Alessandro obtained his PhD in Social Anthropology at the University of Aberdeen in 2015, and held postdoctoral positions at LMU Munich and at the University of Colorado, Boulder. He is the PI of the Environing Infrastructure project (2020-2025) at the Rachel Carson Center for Environment and Society, LMU Munich, and is currently on leave from his position as Associate Professor of Chinese Studies at Tallinn University.

     

Martin SAXER is an anthropologist based in Munich, Germany. He was a Clarendon scholar at Oxford and received his doctorate in 2010. He conducted extensive fieldwork in Siberia, Tibet and Nepal and published the book Manufacturing Tibetan Medicine: The Creation of an Industry and the Moral Economy of Tibetanness (Berghahn 2013).

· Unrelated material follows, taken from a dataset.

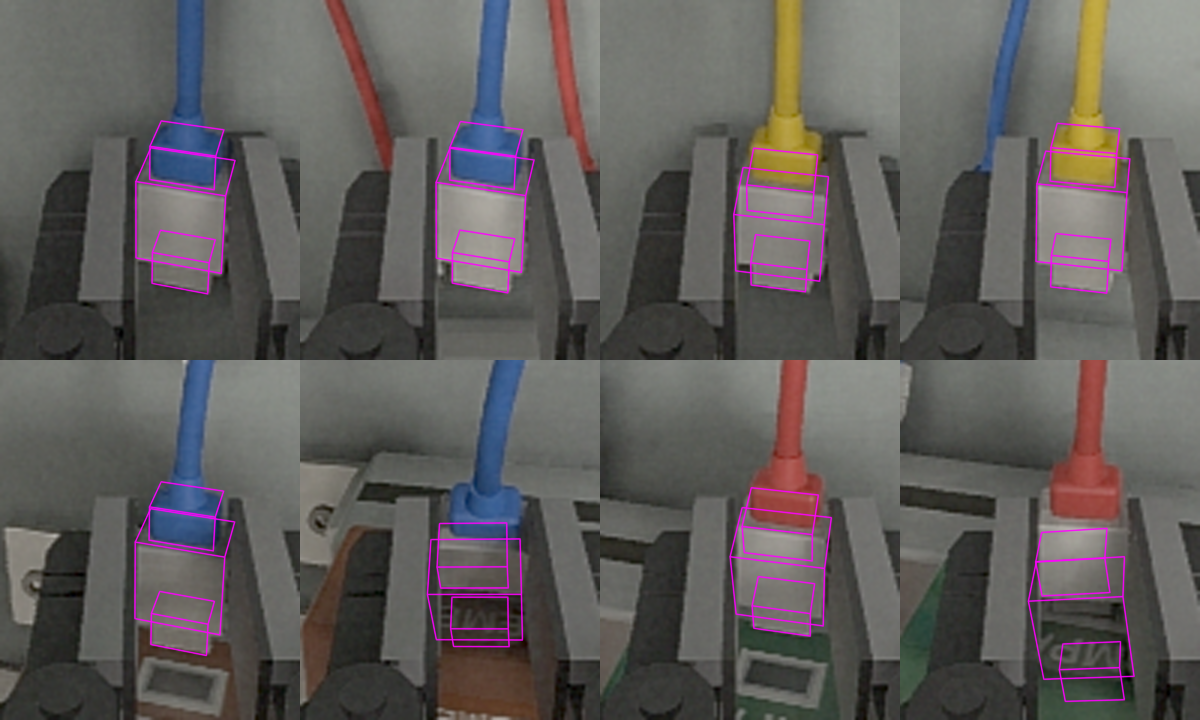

Since 2015, he is leading a 5-year research project funded by the European Research Council under the title Remoteness & Connectivity: Highland Asia in the World (highlandasia.net).

Martin directed two feature-length documentary films and runs the visual ethnography blog theotherimage.com. He is currently working on a second monograph, an exhibition on “Highland Flotsam” (highlandasia.net/projects/highlandflotsam.html), an a new documentary film with the working title “Murghab”. 

 

Christina SCHWENKEL is Professor of Anthropology at the University of California, Riverside and Director of the Program in Southeast Asian Studies (SEATRiP). She is co-editor of the Journal of Vietnamese Studies. Christina has conducted extensive ethnographic research in Vietnam on global technology transfers and postwar reconstruction of urban infrastructure. Her first book, The American War in Contemporary Vietnam: Transnational Remembrance and Representation (Indiana 2009), examined the materiality of knowledge production and the geopolitics of commemoration through the built environment. Her more recent publications have focused on Cold War technopolitics and socialist circulations of urban planning knowledge between Vietnam and East Germany, including her latest book: Building Socialism: The Afterlife of East German Architecture in Urban Vietnam (Duke 2020)Her new research projects focus on industrial design, urban soundscapes  and gendered forms of training and expertise.

 

Max D. WOODWORTH is Assistant Professor of Geography at The Ohio State University. His research concentrates on urban development in China and East Asia with special attention paid to resource boomtowns and suburban “edge city” development. Since 2010, he has conducted extensive research in Ordos Municipality, an energy resource-abundant area in China’s Inner Mongolia Autonomous Region. This work has explored linkages between urbanization, infrastructure expansions, and energy resource production. Since 2014, he has expanded the regional scope of his research to include the boomtowns and oil regions of the U.S. Upper Midwest. Max’s research into suburban new towns in China addresses the politics of peri-urban development currently underway across China. Both areas of research share similar theoretical concerns with notions of the “frontier,” and specifically the understanding of peripheral spaces as leading edges of economic growth, political contention, and cultural change. His research has been published in such journals as The Professional Geographer, Geoforum, The International Journal of Urban and Regional Research, and The Journal of Asian Studies.